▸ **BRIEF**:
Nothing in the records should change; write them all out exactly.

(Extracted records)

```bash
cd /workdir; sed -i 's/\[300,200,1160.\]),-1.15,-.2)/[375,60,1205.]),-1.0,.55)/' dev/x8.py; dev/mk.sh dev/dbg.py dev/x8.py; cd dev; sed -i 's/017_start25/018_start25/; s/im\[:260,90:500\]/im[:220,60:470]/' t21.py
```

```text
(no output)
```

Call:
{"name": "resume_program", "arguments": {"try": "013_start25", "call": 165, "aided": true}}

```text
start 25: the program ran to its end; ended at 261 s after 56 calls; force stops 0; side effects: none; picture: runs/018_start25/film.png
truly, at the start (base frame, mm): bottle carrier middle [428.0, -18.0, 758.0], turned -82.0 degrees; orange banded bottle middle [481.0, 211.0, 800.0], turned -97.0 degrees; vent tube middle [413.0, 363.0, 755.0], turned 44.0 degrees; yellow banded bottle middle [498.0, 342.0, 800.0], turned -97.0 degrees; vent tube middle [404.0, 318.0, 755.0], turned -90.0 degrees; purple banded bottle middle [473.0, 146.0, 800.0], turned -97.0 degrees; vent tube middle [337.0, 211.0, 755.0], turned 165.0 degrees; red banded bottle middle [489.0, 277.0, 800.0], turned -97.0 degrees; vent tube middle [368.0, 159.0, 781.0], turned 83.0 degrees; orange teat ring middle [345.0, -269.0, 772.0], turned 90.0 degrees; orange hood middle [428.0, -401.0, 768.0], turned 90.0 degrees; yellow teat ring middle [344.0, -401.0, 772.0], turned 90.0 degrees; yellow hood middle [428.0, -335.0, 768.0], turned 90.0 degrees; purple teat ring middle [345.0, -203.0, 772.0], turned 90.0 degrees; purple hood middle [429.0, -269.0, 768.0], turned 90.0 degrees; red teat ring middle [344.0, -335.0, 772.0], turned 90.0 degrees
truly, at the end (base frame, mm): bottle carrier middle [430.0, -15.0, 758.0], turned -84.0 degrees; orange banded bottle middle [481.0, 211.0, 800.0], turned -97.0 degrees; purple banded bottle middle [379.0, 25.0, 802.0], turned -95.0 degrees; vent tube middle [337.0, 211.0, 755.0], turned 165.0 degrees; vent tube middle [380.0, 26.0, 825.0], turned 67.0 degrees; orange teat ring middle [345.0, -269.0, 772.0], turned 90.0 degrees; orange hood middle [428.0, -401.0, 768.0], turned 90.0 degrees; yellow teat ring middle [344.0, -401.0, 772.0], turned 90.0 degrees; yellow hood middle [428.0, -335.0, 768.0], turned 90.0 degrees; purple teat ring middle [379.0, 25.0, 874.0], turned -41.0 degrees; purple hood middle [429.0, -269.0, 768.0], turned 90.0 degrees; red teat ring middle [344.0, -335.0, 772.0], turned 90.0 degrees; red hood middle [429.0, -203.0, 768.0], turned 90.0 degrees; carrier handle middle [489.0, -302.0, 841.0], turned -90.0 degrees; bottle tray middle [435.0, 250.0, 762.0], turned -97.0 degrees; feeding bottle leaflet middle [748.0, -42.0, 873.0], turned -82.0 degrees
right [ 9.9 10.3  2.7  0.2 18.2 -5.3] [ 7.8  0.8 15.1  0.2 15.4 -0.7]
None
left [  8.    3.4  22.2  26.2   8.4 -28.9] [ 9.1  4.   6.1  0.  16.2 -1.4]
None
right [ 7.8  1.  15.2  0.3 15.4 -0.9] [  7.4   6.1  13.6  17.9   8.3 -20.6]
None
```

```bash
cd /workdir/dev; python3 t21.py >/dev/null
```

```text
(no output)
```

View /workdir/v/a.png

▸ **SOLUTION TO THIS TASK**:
```bash
cd /workdir; sed -i 's/\[300,200,1160.\]),-1.15,-.2)/[375,60,1205.]),-1.0,.55)/' dev/x8.py; dev/mk.sh dev/dbg.py dev/x8.py; cd dev; sed -i 's/017_start25/018_start25/; s/im\[:260,90:500\]/im[:220,60:470]/' t21.py
```

```text
(no output)
```

Call:
{"name": "resume_program", "arguments": {"try": "013_start25", "call": 165, "aided": true}}

```text
start 25: the program ran to its end; ended at 261 s after 56 calls; force stops 0; side effects: none; picture: runs/018_start25/film.png
truly, at the start (base frame, mm): bottle carrier middle [428.0, -18.0, 758.0], turned -82.0 degrees; orange banded bottle middle [481.0, 211.0, 800.0], turned -97.0 degrees; vent tube middle [413.0, 363.0, 755.0], turned 44.0 degrees; yellow banded bottle middle [498.0, 342.0, 800.0], turned -97.0 degrees; vent tube middle [404.0, 318.0, 755.0], turned -90.0 degrees; purple banded bottle middle [473.0, 146.0, 800.0], turned -97.0 degrees; vent tube middle [337.0, 211.0, 755.0], turned 165.0 degrees; red banded bottle middle [489.0, 277.0, 800.0], turned -97.0 degrees; vent tube middle [368.0, 159.0, 781.0], turned 83.0 degrees; orange teat ring middle [345.0, -269.0, 772.0], turned 90.0 degrees; orange hood middle [428.0, -401.0, 768.0], turned 90.0 degrees; yellow teat ring middle [344.0, -401.0, 772.0], turned 90.0 degrees; yellow hood middle [428.0, -335.0, 768.0], turned 90.0 degrees; purple teat ring middle [345.0, -203.0, 772.0], turned 90.0 degrees; purple hood middle [429.0, -269.0, 768.0], turned 90.0 degrees; red teat ring middle [344.0, -335.0, 772.0], turned 90.0 degrees
truly, at the end (base frame, mm): bottle carrier middle [430.0, -15.0, 758.0], turned -84.0 degrees; orange banded bottle middle [481.0, 211.0, 800.0], turned -97.0 degrees; purple banded bottle middle [379.0, 25.0, 802.0], turned -95.0 degrees; vent tube middle [337.0, 211.0, 755.0], turned 165.0 degrees; vent tube middle [380.0, 26.0, 825.0], turned 67.0 degrees; orange teat ring middle [345.0, -269.0, 772.0], turned 90.0 degrees; orange hood middle [428.0, -401.0, 768.0], turned 90.0 degrees; yellow teat ring middle [344.0, -401.0, 772.0], turned 90.0 degrees; yellow hood middle [428.0, -335.0, 768.0], turned 90.0 degrees; purple teat ring middle [379.0, 25.0, 874.0], turned -41.0 degrees; purple hood middle [429.0, -269.0, 768.0], turned 90.0 degrees; red teat ring middle [344.0, -335.0, 772.0], turned 90.0 degrees; red hood middle [429.0, -203.0, 768.0], turned 90.0 degrees; carrier handle middle [489.0, -302.0, 841.0], turned -90.0 degrees; bottle tray middle [435.0, 250.0, 762.0], turned -97.0 degrees; feeding bottle leaflet middle [748.0, -42.0, 873.0], turned -82.0 degrees
right [ 9.9 10.3  2.7  0.2 18.2 -5.3] [ 7.8  0.8 15.1  0.2 15.4 -0.7]
None
left [  8.    3.4  22.2  26.2   8.4 -28.9] [ 9.1  4.   6.1  0.  16.2 -1.4]
None
right [ 7.8  1.  15.2  0.3 15.4 -0.9] [  7.4   6.1  13.6  17.9   8.3 -20.6]
None
```

```bash
cd /workdir/dev; python3 t21.py >/dev/null
```

```text
(no output)
```

View /workdir/v/a.png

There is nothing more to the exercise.